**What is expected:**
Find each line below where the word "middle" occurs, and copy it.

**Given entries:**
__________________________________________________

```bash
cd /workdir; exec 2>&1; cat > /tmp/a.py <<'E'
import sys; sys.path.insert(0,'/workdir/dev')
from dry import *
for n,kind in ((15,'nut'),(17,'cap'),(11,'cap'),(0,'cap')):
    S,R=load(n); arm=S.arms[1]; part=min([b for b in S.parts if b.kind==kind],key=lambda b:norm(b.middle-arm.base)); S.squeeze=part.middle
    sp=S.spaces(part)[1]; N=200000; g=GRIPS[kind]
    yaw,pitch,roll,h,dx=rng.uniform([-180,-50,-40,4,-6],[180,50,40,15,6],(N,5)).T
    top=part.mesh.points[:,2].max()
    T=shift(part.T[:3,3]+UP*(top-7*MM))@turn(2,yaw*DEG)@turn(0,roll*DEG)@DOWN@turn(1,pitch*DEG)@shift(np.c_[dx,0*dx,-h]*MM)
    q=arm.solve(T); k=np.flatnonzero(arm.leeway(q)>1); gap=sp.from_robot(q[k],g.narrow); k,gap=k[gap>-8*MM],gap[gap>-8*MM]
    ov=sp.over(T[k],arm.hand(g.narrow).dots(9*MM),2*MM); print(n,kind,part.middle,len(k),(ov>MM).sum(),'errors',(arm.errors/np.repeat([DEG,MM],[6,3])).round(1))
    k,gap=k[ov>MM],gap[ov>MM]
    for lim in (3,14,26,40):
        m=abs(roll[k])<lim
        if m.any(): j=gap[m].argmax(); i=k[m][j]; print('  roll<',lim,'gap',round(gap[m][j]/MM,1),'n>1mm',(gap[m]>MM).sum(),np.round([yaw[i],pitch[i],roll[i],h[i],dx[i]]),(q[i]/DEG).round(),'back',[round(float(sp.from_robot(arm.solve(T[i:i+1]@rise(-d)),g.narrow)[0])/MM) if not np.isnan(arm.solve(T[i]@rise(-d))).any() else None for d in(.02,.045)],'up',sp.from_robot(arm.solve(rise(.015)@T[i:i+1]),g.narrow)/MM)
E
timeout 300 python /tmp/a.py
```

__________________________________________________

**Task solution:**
    S,R=load(n); arm=S.arms[1]; part=min([b for b in S.parts if b.kind==kind],key=lambda b:norm(b.middle-arm.base)); S.squeeze=part.middle
    ov=sp.over(T[k],arm.hand(g.narrow).dots(9*MM),2*MM); print(n,kind,part.middle,len(k),(ov>MM).sum(),'errors',(arm.errors/np.repeat([DEG,MM],[6,3])).round(1))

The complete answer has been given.